WO1992019497A1 - A locking mechanism for the tail rotor of stationary helicopters - Google Patents

Abstract

A locking mechanism for the tail rotor of a stationary helicopter comprises a central body (10) having a fastening device for each individual rotor blade (1, 2). Such a mechanism serves to secure the rotor blades (1, 2) against the effects of wind. A regulating mechanism for the rotor blades (1, 2) includes the so-called tail rotor star (9). The invention has been to provide a locking mechanism which also is easy to fit and to remove. Thus, said central body consists of a tubular hollow body (10) which, at one end thereof, is provided wiht indentations (11) and, at the opposite end, carries fastening straps (12, 12') with buckles (14, 14'). The indentations (11) correspond in shape, number and position to the design of the tail rotor star (9) which, thus, serves to regulate the positioning of the central hollow body (10) of the locking mechanism, one strap (12, 12') being arranged for each rotor blade (1, 2).

Description

A LOCKING MECHANISM FOR THE TAIL ROTOR OF STATIONARY HELICOPTERS

This invention concerns a locking mechanism for the tail rotor of stationary helicopters intended to provide stabilizing support for the rotor blades in high winds or gusty conditions. The nature of the invention is described in detail in the introductory chapter of the following patent application no. 1.

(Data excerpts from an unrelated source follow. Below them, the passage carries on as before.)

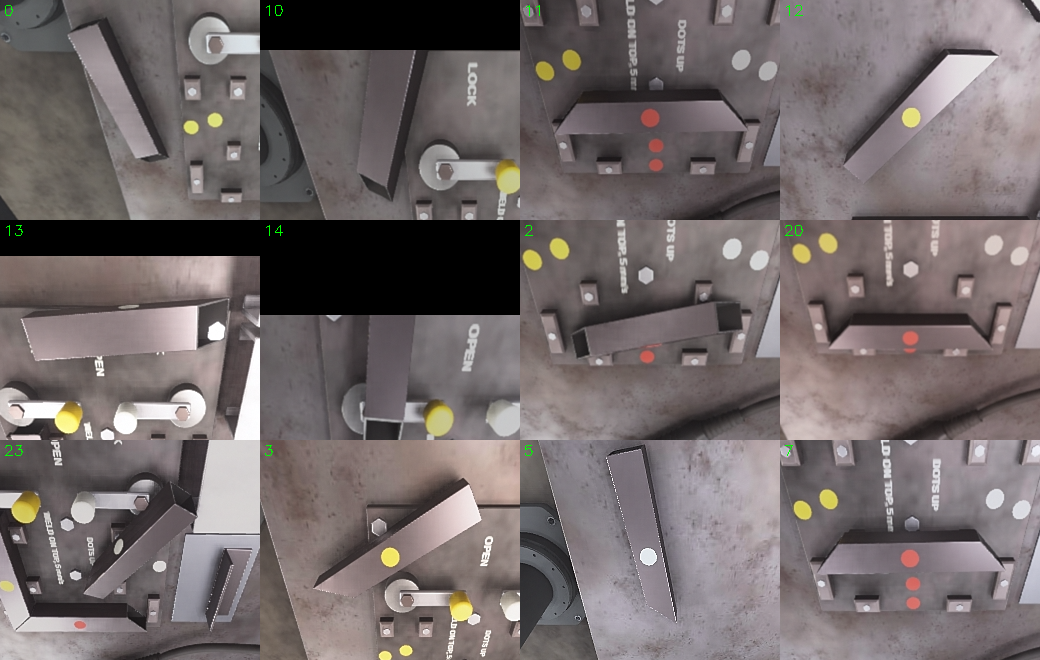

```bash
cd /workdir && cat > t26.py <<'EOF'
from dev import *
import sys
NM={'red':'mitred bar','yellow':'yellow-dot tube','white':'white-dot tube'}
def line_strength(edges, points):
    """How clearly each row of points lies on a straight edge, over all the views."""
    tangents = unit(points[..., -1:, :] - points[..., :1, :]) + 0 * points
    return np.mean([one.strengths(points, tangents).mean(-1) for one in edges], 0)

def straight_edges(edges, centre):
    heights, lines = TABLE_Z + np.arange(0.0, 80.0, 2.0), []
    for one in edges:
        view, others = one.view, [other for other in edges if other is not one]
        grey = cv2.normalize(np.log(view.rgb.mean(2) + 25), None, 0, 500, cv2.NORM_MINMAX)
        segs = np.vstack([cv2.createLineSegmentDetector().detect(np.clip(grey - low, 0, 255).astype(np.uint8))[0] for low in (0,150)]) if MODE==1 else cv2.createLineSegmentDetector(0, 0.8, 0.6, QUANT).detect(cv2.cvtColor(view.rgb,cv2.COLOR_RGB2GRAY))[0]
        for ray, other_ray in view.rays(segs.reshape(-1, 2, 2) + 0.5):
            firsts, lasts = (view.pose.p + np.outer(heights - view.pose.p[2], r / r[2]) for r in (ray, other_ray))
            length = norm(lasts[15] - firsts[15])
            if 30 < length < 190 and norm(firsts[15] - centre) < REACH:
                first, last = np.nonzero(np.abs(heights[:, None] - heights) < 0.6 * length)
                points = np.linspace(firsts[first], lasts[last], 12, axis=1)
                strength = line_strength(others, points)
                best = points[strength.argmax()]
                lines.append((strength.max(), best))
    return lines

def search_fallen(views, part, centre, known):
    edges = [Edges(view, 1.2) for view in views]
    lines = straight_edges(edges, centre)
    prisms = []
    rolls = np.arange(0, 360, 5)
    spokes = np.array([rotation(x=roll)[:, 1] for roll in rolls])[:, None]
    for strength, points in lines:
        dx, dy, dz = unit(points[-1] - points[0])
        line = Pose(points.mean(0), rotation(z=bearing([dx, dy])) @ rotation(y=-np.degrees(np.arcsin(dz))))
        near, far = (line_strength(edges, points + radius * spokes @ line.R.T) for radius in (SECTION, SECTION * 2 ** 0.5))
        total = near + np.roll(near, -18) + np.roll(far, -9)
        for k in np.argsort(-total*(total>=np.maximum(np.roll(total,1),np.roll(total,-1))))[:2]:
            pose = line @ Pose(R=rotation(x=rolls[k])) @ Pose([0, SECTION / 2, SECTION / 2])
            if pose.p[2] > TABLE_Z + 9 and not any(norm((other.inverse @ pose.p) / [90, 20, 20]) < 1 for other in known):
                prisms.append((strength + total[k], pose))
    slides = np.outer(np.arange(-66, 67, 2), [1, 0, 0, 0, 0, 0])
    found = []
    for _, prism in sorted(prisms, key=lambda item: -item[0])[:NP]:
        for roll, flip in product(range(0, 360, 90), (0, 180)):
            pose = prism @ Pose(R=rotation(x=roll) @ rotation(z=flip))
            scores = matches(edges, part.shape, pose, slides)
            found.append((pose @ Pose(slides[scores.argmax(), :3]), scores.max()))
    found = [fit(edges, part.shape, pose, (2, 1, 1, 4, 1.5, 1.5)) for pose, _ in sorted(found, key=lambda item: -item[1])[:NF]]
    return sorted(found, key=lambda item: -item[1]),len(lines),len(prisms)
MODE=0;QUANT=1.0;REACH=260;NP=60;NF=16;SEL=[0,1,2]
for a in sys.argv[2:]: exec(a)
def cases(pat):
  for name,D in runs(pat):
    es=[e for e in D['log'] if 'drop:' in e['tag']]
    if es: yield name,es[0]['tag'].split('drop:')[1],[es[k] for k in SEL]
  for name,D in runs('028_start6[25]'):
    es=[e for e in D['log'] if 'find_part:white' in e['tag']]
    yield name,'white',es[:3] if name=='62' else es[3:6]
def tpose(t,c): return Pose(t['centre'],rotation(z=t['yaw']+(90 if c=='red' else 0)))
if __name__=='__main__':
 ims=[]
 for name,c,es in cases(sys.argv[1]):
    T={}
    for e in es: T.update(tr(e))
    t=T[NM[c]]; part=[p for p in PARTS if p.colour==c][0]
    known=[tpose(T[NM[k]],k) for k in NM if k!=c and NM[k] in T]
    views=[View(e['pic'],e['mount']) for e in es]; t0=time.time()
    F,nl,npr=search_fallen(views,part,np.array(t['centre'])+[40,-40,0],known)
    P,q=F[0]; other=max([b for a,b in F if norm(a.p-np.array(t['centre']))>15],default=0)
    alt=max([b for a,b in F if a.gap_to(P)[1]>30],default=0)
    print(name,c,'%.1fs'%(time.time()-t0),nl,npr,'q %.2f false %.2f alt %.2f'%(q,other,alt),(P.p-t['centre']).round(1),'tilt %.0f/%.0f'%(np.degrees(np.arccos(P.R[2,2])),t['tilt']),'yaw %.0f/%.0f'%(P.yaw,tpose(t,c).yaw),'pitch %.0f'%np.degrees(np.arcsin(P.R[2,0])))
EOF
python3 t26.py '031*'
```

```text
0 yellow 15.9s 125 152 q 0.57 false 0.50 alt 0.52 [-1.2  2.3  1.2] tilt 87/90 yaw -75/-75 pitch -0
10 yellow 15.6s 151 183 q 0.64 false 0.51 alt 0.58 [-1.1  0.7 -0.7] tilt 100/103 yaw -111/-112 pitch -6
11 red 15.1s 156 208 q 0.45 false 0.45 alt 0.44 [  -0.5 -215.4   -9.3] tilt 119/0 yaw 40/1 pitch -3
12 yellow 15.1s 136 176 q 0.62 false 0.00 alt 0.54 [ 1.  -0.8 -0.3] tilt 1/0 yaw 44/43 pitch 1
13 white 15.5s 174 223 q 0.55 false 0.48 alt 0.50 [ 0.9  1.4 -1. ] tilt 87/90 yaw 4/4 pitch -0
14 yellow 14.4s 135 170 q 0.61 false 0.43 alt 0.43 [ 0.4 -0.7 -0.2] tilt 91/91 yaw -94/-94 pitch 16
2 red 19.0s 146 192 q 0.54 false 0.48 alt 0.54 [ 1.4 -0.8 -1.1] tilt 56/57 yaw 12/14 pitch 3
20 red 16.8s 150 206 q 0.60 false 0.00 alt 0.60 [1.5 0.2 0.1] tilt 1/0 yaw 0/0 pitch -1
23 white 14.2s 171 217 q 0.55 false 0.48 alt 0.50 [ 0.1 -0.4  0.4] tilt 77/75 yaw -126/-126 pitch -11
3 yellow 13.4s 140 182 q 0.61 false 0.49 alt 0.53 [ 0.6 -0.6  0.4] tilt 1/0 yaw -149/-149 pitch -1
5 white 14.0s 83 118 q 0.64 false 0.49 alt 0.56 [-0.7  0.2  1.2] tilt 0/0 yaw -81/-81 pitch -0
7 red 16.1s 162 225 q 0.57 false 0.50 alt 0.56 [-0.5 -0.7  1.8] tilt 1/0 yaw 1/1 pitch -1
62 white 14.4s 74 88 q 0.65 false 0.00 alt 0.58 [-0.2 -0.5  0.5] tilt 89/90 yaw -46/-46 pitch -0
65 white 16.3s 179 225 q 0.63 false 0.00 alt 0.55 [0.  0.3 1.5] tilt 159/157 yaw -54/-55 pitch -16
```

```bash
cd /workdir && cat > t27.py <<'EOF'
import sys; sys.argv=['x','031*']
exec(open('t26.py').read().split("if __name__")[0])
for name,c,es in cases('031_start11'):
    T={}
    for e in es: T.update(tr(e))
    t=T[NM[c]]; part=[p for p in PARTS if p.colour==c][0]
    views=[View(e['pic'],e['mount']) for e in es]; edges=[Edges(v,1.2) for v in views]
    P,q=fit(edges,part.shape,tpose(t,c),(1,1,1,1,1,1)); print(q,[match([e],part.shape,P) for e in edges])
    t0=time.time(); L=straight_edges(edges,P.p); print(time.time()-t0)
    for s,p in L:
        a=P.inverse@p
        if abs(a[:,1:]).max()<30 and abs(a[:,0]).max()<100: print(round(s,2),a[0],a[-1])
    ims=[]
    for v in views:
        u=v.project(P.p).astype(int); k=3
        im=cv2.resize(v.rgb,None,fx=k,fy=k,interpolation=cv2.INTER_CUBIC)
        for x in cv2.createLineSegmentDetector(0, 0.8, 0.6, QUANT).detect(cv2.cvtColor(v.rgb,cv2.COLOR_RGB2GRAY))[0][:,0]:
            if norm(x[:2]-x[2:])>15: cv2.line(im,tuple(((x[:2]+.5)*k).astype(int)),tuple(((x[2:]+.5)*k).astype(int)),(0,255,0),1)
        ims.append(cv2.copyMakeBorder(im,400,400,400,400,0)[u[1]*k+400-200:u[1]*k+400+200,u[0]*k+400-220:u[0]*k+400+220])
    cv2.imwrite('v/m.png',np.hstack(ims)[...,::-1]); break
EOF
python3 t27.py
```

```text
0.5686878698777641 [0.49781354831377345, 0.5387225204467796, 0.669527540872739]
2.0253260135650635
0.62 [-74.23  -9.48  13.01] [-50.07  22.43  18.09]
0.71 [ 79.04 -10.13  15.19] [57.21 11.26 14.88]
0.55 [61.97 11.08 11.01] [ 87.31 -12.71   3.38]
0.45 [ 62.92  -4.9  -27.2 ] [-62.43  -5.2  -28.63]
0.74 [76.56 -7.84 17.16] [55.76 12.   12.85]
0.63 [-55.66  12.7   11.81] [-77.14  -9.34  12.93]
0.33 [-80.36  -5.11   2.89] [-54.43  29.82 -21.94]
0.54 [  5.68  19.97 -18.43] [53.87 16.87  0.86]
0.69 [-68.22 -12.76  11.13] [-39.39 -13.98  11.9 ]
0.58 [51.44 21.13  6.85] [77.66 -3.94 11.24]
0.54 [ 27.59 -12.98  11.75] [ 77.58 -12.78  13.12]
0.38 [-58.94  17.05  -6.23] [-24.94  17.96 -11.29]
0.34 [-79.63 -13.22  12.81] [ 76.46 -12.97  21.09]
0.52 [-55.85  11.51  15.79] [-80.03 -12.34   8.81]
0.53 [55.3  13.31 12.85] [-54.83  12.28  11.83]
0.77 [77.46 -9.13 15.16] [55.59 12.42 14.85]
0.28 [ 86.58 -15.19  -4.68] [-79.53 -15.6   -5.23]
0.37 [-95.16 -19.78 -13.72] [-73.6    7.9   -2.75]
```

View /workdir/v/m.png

The tail rotor blades can be rotated to enable adjustment of degree of rotation/pitch. It is further possible to pivot each individual blade about its transverse axis. For this purpose, the base of each rotor blade is attached to a collar which in turn is sectionally connected to a central hub construction by means of a bolt. Adjustments to the individual rotor blade's pitch are effected by means of a control mechanism comprising a central star-shaped control device with radial arms the number of which corresponds to the number^' of rotor blades and which at the tips are connected to each rotor blade via connecting arms such that when the star-shaped control device, the so-called tail rotor star, is turned, the degree of rotation and pitch of the rotor blades is altered.

The way the tail rotor blades are fixed at the cuff causes problems when helicopters are stationary. Wind, and in particular gusts of wind, can cause the rotor blades to turn undesirably. This is obviously quite unacceptable and, consequently, regulations require all helicopters to carry so-called "gust-locks" at all times. These are intended for use when helicopters are stationary to ensure stabilizing support and locking of the moveable tail rotor blades in windy weather.

There are several such gust-locks on the market which vary only slightly in construction and function. All are based on the application of several heavy metal hooks - the number corresponding to the number of tail rotor blades - which are fixed by means of an equally heavy and solid central construction comprising two independently moveable, heavy metal rings of which the outer one may incorporate a crank and the inner one either spacers or similar devices in the form of rods or tubes.

Operation of these locking devices entails each of the metal hooks being fastened to a collar at the base of each rotor blade thereby achieving a pulling effect on the blades towards a stabilized, locked position. This is ahieved when the outer central ring is swung outwards while the spacer rods or spacer tubes of the inner ring provide support against the adjoining tail rotor construction - the effect being that the latter provides resistance.

There is no disputing that when in place such a locking mechanism is effective and does the job as intended. Nevertheless, such mechanisms have several serious shortcomings and limitations and are inconvenient.

Locking mechanisms of the prior art are not only extremely cumbersome but also dangerous to use. The large and heavy metal construction (approximately 9,5 kg for a normal six-blade tail rotor) has been regarded as essential to ensure their ability to withstand the load imposed by the tail rotor blades when helicopters are stationary and fitting requires at least two men. Working height is about 5 and one man is needed to support the ladder on the ground. Particularly in strong winds it can be very difficult, if at all possible, to position the hooks of such a locking mechanism. Furthermore, there is a serious potential risk of accident due to the mechanism's great weight should someone lose their grip and the mechanism, as a result, fall down during fitting/removal. Such locking mechanisms are expensive to buy, just under NOK 70.000,- for a six-blade tail rotor. They take up a lot of space because of the long, extending hooks, and space is at a premium in helicopters.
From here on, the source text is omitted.